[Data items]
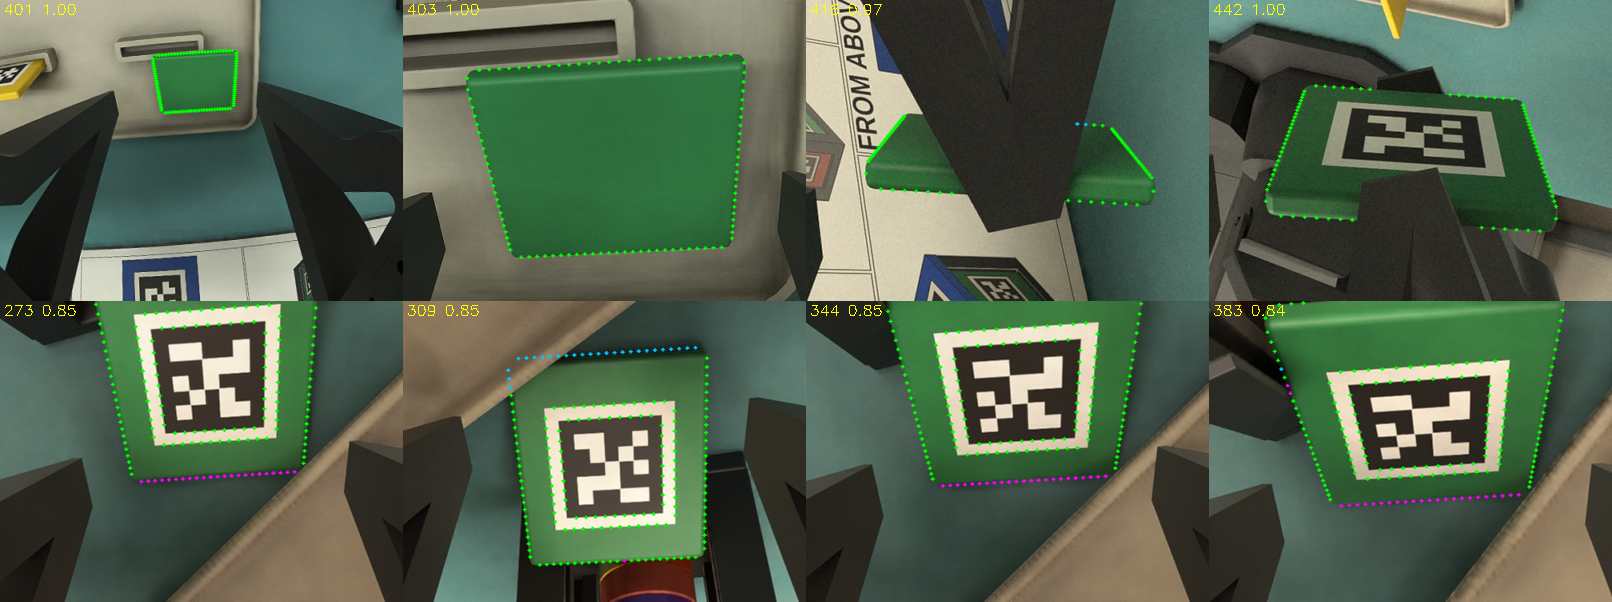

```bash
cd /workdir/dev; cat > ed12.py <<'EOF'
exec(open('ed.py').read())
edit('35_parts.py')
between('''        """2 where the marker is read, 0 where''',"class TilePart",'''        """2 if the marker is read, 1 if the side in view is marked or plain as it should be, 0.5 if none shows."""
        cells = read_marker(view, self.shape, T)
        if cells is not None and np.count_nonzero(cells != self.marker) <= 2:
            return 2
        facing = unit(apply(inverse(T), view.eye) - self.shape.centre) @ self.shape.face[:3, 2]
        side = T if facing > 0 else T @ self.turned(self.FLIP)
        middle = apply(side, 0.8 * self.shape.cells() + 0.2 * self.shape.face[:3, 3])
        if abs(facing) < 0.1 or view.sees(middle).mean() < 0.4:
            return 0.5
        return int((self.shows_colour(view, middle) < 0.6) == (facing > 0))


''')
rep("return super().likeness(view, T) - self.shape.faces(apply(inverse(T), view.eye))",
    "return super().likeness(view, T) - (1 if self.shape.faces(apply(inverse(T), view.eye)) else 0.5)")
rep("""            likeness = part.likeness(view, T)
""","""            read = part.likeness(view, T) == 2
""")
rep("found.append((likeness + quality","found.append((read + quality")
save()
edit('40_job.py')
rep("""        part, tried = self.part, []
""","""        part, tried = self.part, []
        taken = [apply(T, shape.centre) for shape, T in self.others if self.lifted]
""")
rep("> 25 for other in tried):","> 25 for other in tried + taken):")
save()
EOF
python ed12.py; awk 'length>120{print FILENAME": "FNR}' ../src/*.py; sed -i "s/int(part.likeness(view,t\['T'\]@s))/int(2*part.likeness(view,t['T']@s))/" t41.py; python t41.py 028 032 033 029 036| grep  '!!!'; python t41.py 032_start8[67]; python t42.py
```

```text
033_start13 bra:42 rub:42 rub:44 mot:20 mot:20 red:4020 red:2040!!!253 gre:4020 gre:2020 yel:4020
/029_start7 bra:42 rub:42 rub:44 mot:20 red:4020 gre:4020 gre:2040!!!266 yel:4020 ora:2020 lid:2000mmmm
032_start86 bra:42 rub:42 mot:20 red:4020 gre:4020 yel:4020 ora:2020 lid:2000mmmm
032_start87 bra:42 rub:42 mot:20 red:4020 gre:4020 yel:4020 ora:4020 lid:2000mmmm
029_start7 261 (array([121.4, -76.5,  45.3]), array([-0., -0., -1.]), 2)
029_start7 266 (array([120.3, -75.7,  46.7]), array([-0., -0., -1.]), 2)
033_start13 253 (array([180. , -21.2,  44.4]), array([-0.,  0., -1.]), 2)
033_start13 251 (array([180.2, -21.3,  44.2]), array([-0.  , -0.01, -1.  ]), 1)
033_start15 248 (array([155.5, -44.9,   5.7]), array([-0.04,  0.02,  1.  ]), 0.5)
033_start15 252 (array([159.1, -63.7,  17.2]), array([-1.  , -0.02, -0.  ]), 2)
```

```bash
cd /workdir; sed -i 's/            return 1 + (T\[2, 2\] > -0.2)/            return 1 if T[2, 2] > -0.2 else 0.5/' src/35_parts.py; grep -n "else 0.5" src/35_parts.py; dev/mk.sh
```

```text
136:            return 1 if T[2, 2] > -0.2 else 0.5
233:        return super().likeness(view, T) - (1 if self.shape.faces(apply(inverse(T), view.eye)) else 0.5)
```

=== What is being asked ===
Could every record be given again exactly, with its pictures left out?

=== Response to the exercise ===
```bash
cd /workdir/dev; cat > ed12.py <<'EOF'
exec(open('ed.py').read())
edit('35_parts.py')
between('''        """2 where the marker is read, 0 where''',"class TilePart",'''        """2 if the marker is read, 1 if the side in view is marked or plain as it should be, 0.5 if none shows."""
        cells = read_marker(view, self.shape, T)
        if cells is not None and np.count_nonzero(cells != self.marker) <= 2:
            return 2
        facing = unit(apply(inverse(T), view.eye) - self.shape.centre) @ self.shape.face[:3, 2]
        side = T if facing > 0 else T @ self.turned(self.FLIP)
        middle = apply(side, 0.8 * self.shape.cells() + 0.2 * self.shape.face[:3, 3])
        if abs(facing) < 0.1 or view.sees(middle).mean() < 0.4:
            return 0.5
        return int((self.shows_colour(view, middle) < 0.6) == (facing > 0))


''')
rep("return super().likeness(view, T) - self.shape.faces(apply(inverse(T), view.eye))",
    "return super().likeness(view, T) - (1 if self.shape.faces(apply(inverse(T), view.eye)) else 0.5)")
rep("""            likeness = part.likeness(view, T)
""","""            read = part.likeness(view, T) == 2
""")
rep("found.append((likeness + quality","found.append((read + quality")
save()
edit('40_job.py')
rep("""        part, tried = self.part, []
""","""        part, tried = self.part, []
        taken = [apply(T, shape.centre) for shape, T in self.others if self.lifted]
""")
rep("> 25 for other in tried):","> 25 for other in tried + taken):")
save()
EOF
python ed12.py; awk 'length>120{print FILENAME": "FNR}' ../src/*.py; sed -i "s/int(part.likeness(view,t\['T'\]@s))/int(2*part.likeness(view,t['T']@s))/" t41.py; python t41.py 028 032 033 029 036| grep  '!!!'; python t41.py 032_start8[67]; python t42.py
```

```text
033_start13 bra:42 rub:42 rub:44 mot:20 mot:20 red:4020 red:2040!!!253 gre:4020 gre:2020 yel:4020
/029_start7 bra:42 rub:42 rub:44 mot:20 red:4020 gre:4020 gre:2040!!!266 yel:4020 ora:2020 lid:2000mmmm
032_start86 bra:42 rub:42 mot:20 red:4020 gre:4020 yel:4020 ora:2020 lid:2000mmmm
032_start87 bra:42 rub:42 mot:20 red:4020 gre:4020 yel:4020 ora:4020 lid:2000mmmm
029_start7 261 (array([121.4, -76.5,  45.3]), array([-0., -0., -1.]), 2)
029_start7 266 (array([120.3, -75.7,  46.7]), array([-0., -0., -1.]), 2)
033_start13 253 (array([180. , -21.2,  44.4]), array([-0.,  0., -1.]), 2)
033_start13 251 (array([180.2, -21.3,  44.2]), array([-0.  , -0.01, -1.  ]), 1)
033_start15 248 (array([155.5, -44.9,   5.7]), array([-0.04,  0.02,  1.  ]), 0.5)
033_start15 252 (array([159.1, -63.7,  17.2]), array([-1.  , -0.02, -0.  ]), 2)
```

```bash
cd /workdir; sed -i 's/            return 1 + (T\[2, 2\] > -0.2)/            return 1 if T[2, 2] > -0.2 else 0.5/' src/35_parts.py; grep -n "else 0.5" src/35_parts.py; dev/mk.sh
```

```text
136:            return 1 if T[2, 2] > -0.2 else 0.5
233:        return super().likeness(view, T) - (1 if self.shape.faces(apply(inverse(T), view.eye)) else 0.5)
```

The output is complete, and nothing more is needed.